Collected items are piped into the tubas of occasional Rabbids to store them, accompanied by the most invasively catchy 'oompah-oompah' snatches of brass band since Sy Snootles and his Cantina Band rocked Mos Eisley. Bigger items, the XL objects which are each area's eventual goal, must be flushed into the toilets which signal the end of a level.

Points are awarded for how many objects are collected during the harum-scarum trolley dashes around the varied environments, with one for each out of a possible total of 1000. Special items can also be picked up, each triggering a short vignette as the Rabbids wear, assault or otherwise humiliate their latest acquisition. These special gift objects correspond to new options in the genuinely brilliant customisation section.

Accessed at any point between levels, this surprisingly flexible tool opens with a shot of the interior of the Wiimote, with a Rabbid trapped inside. This is where you'll get payback for every time one these usually infuriating little lapins has drawn its enthusiastic little claws down the blackboard of your mind. Turn the Wiimote upside down and the interior on-screen moves correspondingly, with the Rabbid thumping onto what was previously the ceiling. Go on, though. Give it a good shake. Send that little guy flying, bouncing off walls and electrics like a furry pinball. Cruel? Possibly. Cathartic? Tremendously.

Enter the customiser proper and you'll be able to inflate features, crush heads in a vice, add a vast array of tattoos or accessories and liberally electrocute the little fella with a loose wire. It's like Abu Ghraib does Krusty's Fun House.

2

A rare inside shot of a Wiimote.

There's a strong feeling of subversion, presumably intended to entertain adults playing with children. Droning safety warnings and capitalist slogans are announced over a City 17-style public address system, and settings like office blocks, gargantuan malls and airports lampoon a culture of inflated consumer values and careerism or a paranoid, invasive nanny government. There's no really serious attempt to smash the state, just the message that life's too short not to be foolish.

The variety on offer is impressive for a game which essentially revolves around the principle of repeatedly collecting stuff. There are timed sections, where areas must be negotiated in a race against a secretary on a mobility scooter, bits where you ride a fully functioning jet engine through an airport, levels of riding an inner tube down a hilly canyon. These aren't just set dressing, either. Each subtly shifts the style of play just enough to make a change without jarring the core concept.

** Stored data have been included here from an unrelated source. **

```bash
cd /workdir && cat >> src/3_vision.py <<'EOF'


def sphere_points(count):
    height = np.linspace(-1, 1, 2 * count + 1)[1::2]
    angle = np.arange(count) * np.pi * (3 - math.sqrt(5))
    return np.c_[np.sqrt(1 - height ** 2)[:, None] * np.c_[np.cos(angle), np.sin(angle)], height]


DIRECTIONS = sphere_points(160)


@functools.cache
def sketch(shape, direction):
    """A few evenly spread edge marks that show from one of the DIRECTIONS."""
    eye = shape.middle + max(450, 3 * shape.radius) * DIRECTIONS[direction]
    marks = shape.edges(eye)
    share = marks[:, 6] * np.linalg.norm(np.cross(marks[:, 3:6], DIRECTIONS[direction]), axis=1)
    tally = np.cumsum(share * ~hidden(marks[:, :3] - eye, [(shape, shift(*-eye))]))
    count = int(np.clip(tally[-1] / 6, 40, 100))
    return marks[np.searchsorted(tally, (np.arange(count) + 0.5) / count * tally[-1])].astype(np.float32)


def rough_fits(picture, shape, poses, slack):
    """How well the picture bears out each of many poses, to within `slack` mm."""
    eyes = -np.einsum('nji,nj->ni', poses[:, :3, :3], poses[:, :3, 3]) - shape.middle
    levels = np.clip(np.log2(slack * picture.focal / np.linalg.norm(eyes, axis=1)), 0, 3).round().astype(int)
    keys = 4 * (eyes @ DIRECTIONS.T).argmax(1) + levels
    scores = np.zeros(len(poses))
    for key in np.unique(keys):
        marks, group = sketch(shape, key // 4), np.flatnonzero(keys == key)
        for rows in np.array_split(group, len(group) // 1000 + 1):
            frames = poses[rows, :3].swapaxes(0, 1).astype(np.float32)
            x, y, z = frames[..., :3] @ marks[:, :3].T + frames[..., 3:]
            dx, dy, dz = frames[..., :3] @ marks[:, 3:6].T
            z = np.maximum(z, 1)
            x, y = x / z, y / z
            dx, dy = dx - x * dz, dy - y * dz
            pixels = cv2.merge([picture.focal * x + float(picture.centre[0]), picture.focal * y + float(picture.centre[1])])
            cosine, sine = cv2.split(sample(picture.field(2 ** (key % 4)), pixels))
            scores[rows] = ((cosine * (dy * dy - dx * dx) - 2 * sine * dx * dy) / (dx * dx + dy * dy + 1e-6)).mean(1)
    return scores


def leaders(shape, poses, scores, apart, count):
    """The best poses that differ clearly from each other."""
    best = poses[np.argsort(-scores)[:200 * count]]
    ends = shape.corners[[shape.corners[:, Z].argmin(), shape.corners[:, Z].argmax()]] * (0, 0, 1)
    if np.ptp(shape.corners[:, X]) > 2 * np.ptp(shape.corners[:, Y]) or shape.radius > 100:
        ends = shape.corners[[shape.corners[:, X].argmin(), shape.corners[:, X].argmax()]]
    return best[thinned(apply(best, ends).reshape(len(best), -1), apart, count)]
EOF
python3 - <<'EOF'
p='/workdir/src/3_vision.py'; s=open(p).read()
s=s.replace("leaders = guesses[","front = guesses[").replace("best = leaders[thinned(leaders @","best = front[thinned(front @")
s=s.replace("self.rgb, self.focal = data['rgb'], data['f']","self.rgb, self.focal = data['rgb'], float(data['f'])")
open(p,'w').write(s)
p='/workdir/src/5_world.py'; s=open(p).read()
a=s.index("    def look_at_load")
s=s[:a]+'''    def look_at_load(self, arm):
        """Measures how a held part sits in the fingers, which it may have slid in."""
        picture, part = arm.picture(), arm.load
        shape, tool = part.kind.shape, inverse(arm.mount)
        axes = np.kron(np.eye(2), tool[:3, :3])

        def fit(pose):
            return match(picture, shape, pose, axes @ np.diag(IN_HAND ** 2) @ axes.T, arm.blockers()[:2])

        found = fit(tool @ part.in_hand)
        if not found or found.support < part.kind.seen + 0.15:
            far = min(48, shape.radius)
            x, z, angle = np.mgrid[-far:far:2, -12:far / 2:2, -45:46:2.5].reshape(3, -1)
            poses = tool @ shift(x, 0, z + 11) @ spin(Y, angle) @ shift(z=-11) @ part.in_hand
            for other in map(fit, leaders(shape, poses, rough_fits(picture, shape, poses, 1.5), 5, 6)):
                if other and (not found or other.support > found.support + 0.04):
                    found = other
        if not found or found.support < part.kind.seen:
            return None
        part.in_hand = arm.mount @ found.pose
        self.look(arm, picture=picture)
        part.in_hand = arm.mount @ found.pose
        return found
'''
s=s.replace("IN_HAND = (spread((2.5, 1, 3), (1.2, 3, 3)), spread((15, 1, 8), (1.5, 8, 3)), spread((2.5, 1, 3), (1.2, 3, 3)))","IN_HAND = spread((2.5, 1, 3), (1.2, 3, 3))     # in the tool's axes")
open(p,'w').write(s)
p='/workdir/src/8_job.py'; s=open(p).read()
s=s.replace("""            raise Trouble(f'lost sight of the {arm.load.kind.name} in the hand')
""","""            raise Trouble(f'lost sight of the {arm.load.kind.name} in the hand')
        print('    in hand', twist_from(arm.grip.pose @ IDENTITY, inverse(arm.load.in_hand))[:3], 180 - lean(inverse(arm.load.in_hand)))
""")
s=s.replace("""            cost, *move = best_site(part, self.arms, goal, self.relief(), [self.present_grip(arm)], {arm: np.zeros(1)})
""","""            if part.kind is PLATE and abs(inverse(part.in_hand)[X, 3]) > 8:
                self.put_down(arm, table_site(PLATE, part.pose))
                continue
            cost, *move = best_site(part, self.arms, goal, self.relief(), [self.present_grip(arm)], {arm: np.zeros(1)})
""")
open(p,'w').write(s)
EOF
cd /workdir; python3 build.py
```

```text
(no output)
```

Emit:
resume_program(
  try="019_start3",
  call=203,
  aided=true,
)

Hazards take the form of cacti, explosive barriers, grenade turrets and various flavour of exterminator, contact with each of which will extinguish one of the 'ideas' on the Rabbids' health bar, which results in a 'freak-out' and a restart once depleted. There's not a massive amount of challenge presented by any of them, but that's not really the point. Go Home is about fun, it's a distraction. In an age of interminable gruff marines, sharp-edged muscle cars and horrific alien threats, more power to that.

Not everyone is going to enjoy this. Some people will never warm to Ubisoft's anarchic little fiends, many will find the constant enthusiasm draining. This isn't a purchase for hardcore enthusiasts or steely battlefield veterans with a thousand-yard stare and a pico-second response time. The rest of you, should you be able to engage your inner child, could well find a big old slice of the fun pie cooling on your windowsill.